Limitations of our study are the relatively small sample size and the homogeneous group of healthy subjects. Subsequent studies should elicit whether this method is also applicable for older individuals and for various patient populations. Also, no quantitative T1 measurements were performed in the current study for comparison with morphological changes. While a study with a comparable hypercapnia challenge did observe an increase in grey matter volume using 7-T MRI , no significant increase in grey matter volume was found in our study (Additional file 1: Figure S1). In that study, segmentation was performed on “UNI” images (a T1-weighted sequence unaffected by T2*, proton density and field inhomogeneities), proton density and field inhomogeneities. Whereas this does not affect total brain volume, our increase in white matter volume rather than grey matter volume might be explained by these biases. Further, an earlier reported difference in the effect of hypercapnia on T1 in grey matter compared to white matter may contribute to the found changes. A significant decrease in grey matter T1 has been found during hypercapnia, while no significant change occurred in white matter T1 . Therefore, hypercapnia may increase the probability of white matter assignment in voxels at grey-white matter boundaries [24, 25]. Moreover, a previous study showed the dilation of cerebral arteries during hypercapnia . A considerable amount of these arteries are co-located with the segmented white matter. As their signal intensity is closer to white matter than to grey matter, they can contribute to a higher segmented white matter volume during hypercapnia. Future studies should investigate the effect of baseline hemodynamic characteristics on brain volume assessments to ensure that they do not confound brain volumetric studies.

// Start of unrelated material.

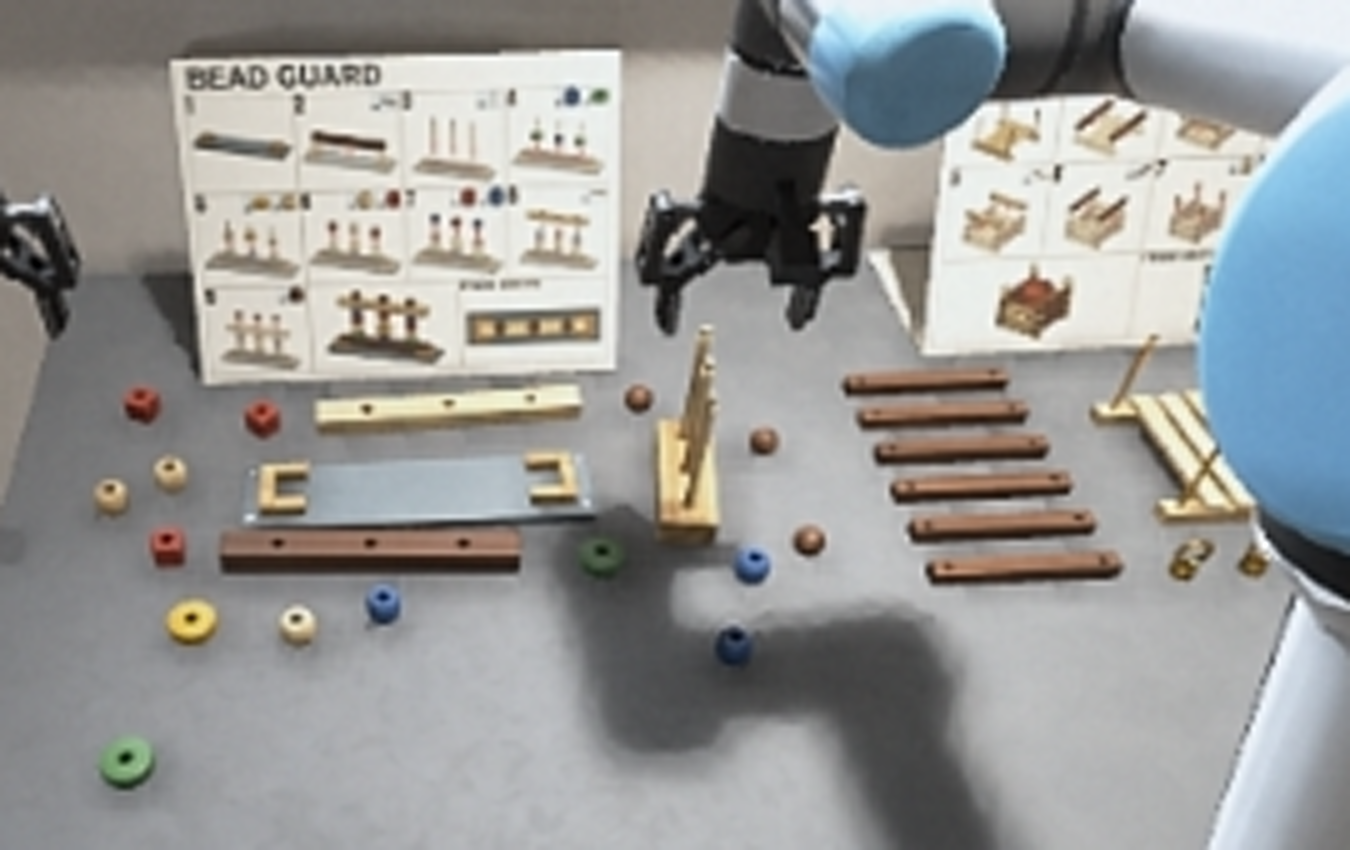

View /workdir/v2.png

In conclusion, we showed that arterial CO2 pressure changes during hypercapnia are associated with changes in BPV and CSF volume in accordance with the Monro-Kellie hypothesis. The found volume changes highlight the relevance of accounting for hemodynamic parameters when interpreting volumetric MRI studies. The proposed volumetric approach to measure CVR may offer a new marker of intracranial tissue reactivity.